Is there something about Docker images of MySQL that completely cuts out function definition syntax out of SQL?
Specifically, what I have is almost comically simple. My Dockerfile:
FROM mysql:8
COPY db_init.sql /docker-entrypoint-initdb.d/db_init.sql
EXPOSE 3306
The initial db_init.sql file that works (without the function):
CREATE DATABASE alpha;
USE alpha;
create table status
(
id int auto_increment
primary key,
description varchar(1000) not null
);
The build & run commands:
docker build -t aaa .
docker run -e MYSQL_ROOT_PASSWORD=aaa123 -p 3306:3306 aaa
After running the above everything works, I can connect to the db with DataGrip and see the status table in it.

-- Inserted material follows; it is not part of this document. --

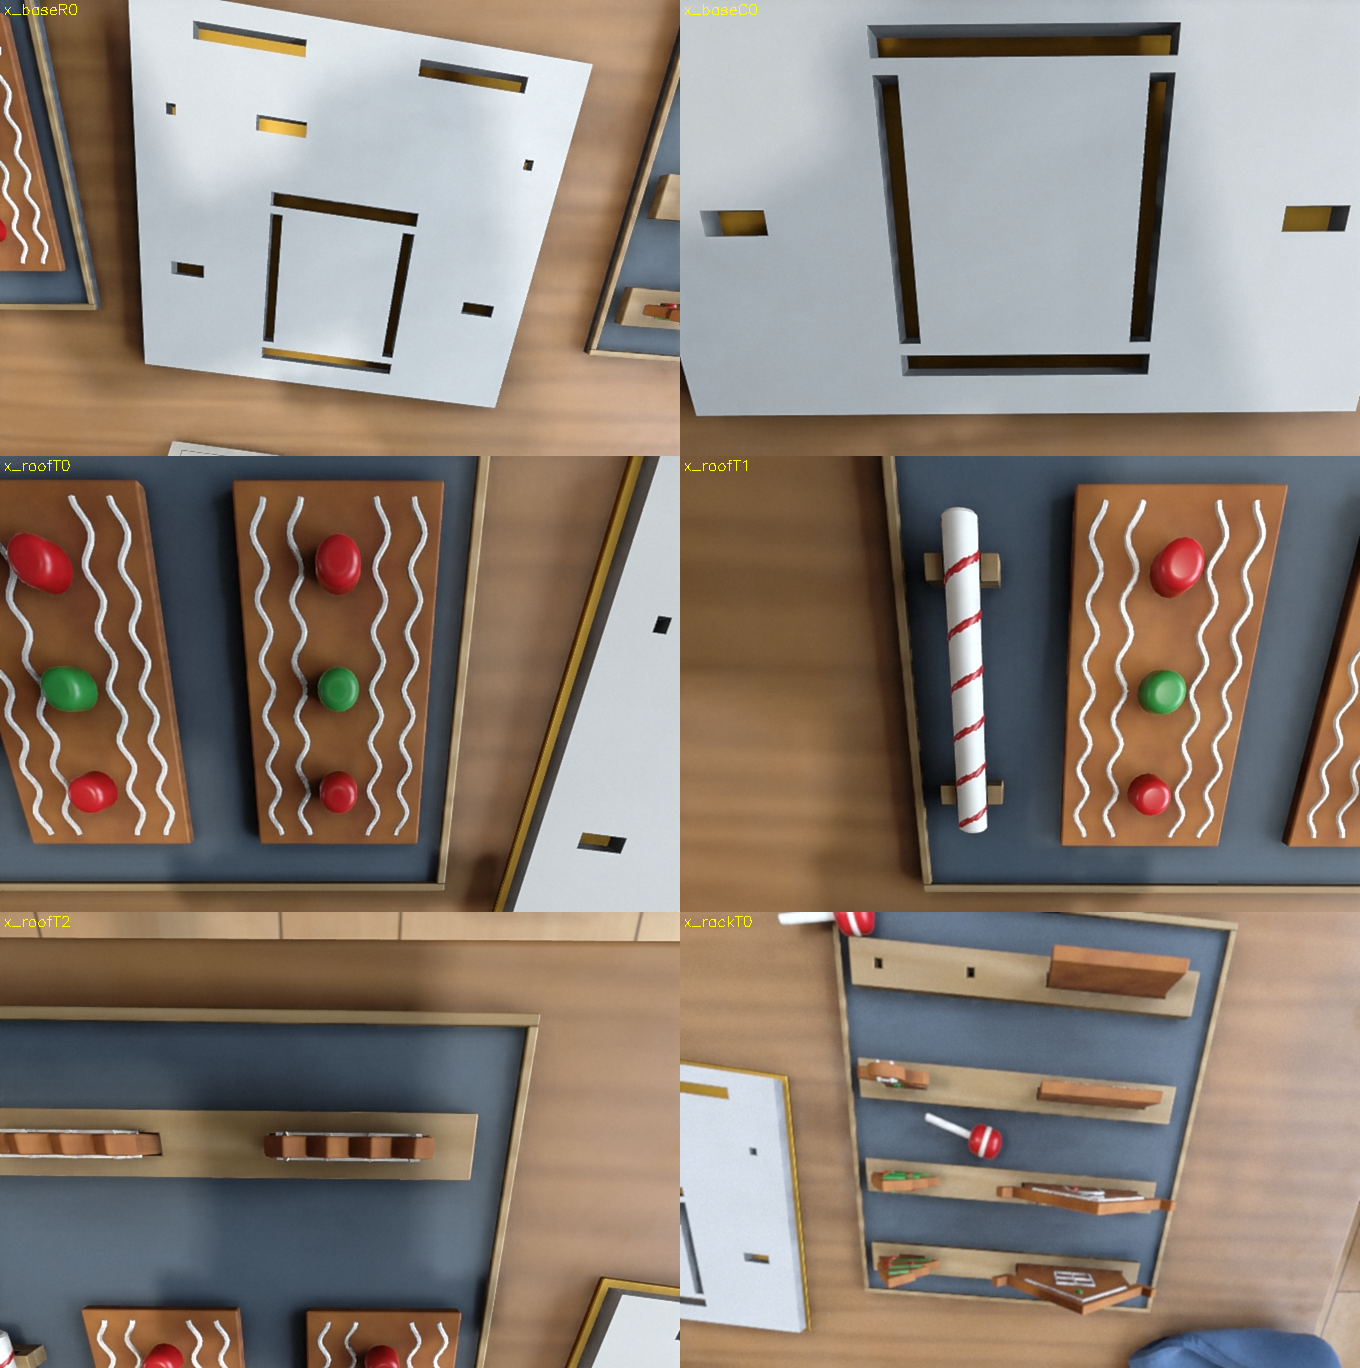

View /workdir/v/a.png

However, when I add a MySQL valid function definition to the db_init.sql file:
CREATE DATABASE alpha;
USE alpha;
create table status
(
id int auto_increment
primary key,
description varchar(1000) not null
);
create function addit(a int, b int) returns int
begin
return a+b;
end
It fails initialisation of the database container with the following communication:
ERROR 1064 (42000) at line 11: You have an error in your SQL syntax; check the manual that corresponds to your MySQL server version for the right syntax to use near '' at line 3
Line 11 corresponds to the “create function…” line in the db_init.sql file.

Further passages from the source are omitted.